Pinto’s mobile voting bill wins support from black leaders

A bill introduced by 2 DC Ward Council Member Brooke Pinto on February 18 that would allow district residents to vote by mail digitally has generated support among key African-American leaders.

The bill, the Mobile Voting Options for Turnout Equity Amendment Act of 2022, would allow residents to use their smartphones, tablets or computers to vote and lead the DC Board of Elections [BOE] establish a secure system that protects voter information and the integrity of elections.

“Our city and our nation have well-established values ​​that voting rights are civil rights; empowering District residents by making voting easy and accessible to all is fundamentally important to advancing these values,” Pinto, a Democrat, said in a press release. “Despite the district’s efforts to increase voting access, many residents continue to face barriers to voting.”

Pinto noted that in 2018, less than 19% of DC’s registered voters voted in the 2018 primaries and only 46% voted in the general election, according to BOE statistics. Even in the 2020 election cycle which saw historic turnout, Pinto said only 28% of registered voters voted in the primaries and 67% in the general election.

Kemry Hughes, a Ward 8 representative on the DC Democratic State Committee, likes Pinto’s legislation.

“Mobile voting is the way to go,” Hughes said. “Mobile voting will make voting more accessible to people. We have an aging population that may not be able to comfortably go to the polls. We also have people with disabilities who cannot go to the polls and vote without certain difficulties. Mobile voting works because almost everyone has a computer in hand.

Specifics of the Mobile Voting Bill

Under Pinto’s legislation, voters would not need to go to a polling place. In a manner similar to electronic confirmation of filing of tax returns, voters can verify that their voting choices are correctly recorded and track them to confirm that their submissions have been correctly received and accepted.

Pinto said 85% of adults in the district owned a smartphone in 2021 and noted that financial transactions such as filing taxes and managing bank accounts are done by devices. The bill also contains measures to guard against hacking and calls for routine maintenance by BOE staff.
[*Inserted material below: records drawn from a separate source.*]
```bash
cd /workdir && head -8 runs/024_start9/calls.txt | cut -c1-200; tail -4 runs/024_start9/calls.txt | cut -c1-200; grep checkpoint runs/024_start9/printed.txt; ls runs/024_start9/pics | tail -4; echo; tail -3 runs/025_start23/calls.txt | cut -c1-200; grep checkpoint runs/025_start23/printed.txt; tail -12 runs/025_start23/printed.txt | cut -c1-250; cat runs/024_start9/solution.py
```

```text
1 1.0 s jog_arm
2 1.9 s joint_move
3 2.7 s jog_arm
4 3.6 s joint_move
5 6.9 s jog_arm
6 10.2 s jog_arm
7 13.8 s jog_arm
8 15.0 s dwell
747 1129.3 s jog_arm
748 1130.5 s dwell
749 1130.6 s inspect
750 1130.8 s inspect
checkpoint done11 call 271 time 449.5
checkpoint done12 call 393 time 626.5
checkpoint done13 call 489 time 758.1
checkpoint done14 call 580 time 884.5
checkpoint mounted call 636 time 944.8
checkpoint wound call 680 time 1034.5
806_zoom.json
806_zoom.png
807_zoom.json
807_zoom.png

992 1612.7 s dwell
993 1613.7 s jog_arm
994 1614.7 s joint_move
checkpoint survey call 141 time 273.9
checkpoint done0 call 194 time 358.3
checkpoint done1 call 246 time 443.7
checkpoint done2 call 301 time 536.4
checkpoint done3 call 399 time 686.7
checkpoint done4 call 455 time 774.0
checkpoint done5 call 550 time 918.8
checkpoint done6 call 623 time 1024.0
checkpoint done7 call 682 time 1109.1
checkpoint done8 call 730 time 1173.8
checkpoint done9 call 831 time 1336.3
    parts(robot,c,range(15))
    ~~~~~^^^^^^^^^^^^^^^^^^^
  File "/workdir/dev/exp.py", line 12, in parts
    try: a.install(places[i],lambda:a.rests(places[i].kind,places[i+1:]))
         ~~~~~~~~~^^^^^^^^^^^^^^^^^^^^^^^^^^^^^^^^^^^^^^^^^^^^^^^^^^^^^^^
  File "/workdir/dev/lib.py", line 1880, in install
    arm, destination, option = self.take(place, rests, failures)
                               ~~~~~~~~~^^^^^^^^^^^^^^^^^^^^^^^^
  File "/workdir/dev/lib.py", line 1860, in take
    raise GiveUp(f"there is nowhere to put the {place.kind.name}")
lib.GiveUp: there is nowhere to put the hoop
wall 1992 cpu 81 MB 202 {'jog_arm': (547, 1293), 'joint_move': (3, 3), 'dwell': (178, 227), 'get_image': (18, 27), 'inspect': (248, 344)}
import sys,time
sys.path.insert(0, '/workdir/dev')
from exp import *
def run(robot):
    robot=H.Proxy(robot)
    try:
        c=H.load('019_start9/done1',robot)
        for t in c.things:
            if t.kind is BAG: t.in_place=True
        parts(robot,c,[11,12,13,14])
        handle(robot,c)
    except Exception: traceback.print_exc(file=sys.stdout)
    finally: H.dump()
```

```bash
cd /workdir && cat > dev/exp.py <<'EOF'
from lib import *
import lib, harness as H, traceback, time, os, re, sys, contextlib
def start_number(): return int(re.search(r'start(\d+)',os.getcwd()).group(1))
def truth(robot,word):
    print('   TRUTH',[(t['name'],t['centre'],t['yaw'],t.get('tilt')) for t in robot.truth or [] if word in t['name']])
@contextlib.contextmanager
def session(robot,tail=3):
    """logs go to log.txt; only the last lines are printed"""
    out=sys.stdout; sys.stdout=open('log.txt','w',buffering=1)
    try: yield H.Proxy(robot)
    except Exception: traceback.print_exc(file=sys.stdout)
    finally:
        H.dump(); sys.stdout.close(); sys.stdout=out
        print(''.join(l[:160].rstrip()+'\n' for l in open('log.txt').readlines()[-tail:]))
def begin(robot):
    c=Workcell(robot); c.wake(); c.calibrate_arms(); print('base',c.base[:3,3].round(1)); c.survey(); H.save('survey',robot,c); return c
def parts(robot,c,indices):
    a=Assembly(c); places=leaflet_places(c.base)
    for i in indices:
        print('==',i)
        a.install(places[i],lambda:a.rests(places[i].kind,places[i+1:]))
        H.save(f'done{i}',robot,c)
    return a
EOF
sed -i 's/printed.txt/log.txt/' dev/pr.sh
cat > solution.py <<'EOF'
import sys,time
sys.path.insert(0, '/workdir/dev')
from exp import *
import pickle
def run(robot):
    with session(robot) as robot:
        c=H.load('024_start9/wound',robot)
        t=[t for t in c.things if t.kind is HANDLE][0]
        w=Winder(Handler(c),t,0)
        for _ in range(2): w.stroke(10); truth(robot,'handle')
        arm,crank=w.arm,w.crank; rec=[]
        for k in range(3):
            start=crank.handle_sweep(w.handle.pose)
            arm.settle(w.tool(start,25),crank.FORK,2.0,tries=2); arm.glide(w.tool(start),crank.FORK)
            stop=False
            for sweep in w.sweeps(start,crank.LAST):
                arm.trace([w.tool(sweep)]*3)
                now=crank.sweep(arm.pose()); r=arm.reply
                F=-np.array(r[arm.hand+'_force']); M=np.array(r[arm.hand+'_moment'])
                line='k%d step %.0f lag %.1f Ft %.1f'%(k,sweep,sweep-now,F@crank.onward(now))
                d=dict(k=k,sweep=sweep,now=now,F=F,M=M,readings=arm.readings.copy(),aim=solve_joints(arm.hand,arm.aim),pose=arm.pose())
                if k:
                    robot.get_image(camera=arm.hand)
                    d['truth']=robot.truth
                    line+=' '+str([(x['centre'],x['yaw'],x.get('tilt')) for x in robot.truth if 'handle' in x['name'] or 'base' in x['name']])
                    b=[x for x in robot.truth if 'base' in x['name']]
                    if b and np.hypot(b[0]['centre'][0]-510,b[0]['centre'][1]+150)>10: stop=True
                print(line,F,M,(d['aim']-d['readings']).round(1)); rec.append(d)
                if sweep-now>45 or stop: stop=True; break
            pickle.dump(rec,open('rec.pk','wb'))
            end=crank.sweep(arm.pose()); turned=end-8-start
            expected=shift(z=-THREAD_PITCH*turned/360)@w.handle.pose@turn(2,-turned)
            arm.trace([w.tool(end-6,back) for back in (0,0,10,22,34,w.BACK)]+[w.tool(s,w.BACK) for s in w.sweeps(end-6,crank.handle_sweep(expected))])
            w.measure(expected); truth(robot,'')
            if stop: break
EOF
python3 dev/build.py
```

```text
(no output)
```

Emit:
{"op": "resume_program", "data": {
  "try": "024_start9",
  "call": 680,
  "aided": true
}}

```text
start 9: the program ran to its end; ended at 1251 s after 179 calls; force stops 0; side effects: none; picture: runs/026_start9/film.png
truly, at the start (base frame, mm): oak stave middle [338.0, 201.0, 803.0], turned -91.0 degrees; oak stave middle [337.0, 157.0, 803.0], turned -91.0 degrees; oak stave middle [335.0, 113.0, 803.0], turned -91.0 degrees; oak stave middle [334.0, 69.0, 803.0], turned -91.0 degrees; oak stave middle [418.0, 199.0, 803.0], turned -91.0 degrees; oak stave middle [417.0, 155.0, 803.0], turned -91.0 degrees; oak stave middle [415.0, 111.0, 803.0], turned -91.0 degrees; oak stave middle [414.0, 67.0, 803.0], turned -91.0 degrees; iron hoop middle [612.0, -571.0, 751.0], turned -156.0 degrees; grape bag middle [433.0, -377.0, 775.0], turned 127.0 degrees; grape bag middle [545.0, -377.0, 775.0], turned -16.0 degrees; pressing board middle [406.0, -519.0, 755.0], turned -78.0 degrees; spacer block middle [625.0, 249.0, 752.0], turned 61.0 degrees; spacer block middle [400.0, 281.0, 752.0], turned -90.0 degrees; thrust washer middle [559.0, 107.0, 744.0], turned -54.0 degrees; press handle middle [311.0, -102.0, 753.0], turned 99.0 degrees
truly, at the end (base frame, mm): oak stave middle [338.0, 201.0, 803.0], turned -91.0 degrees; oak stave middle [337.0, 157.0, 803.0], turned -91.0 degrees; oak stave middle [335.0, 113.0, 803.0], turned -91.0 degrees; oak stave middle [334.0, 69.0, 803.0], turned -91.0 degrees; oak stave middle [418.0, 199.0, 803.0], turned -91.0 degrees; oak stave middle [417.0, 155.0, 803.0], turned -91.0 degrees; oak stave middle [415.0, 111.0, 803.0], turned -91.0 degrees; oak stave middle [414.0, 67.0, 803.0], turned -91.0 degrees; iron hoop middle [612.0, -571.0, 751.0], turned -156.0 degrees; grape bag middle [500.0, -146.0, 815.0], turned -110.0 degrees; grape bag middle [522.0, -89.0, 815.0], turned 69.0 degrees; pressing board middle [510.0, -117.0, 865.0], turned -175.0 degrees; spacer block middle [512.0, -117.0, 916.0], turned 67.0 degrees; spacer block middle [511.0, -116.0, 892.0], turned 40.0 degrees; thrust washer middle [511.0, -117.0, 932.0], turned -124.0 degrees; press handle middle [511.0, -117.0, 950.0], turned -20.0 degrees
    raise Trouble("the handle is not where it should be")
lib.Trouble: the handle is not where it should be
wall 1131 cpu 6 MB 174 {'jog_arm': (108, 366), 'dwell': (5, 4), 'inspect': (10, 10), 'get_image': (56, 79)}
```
Pinto’s bill was co-introduced by DC Council Chairman Phil Mendelson (D) and Council members Trayon White, Sr. (D-Ward 8), Christina Henderson (D-Ward 2), Brianne Nadeau (D-Ward 1), Anita Bonds (D-At Large), Robert C. White (D-At Large) and Vincent C. Gray (D).

Supporters praise the bill and voice their concerns

Akosua Ali, chairman of the DC NAACP, supports the mobile voting bill. (

Akosua Ali, who is president of the district branch of the NAACP, is embracing mobile voting.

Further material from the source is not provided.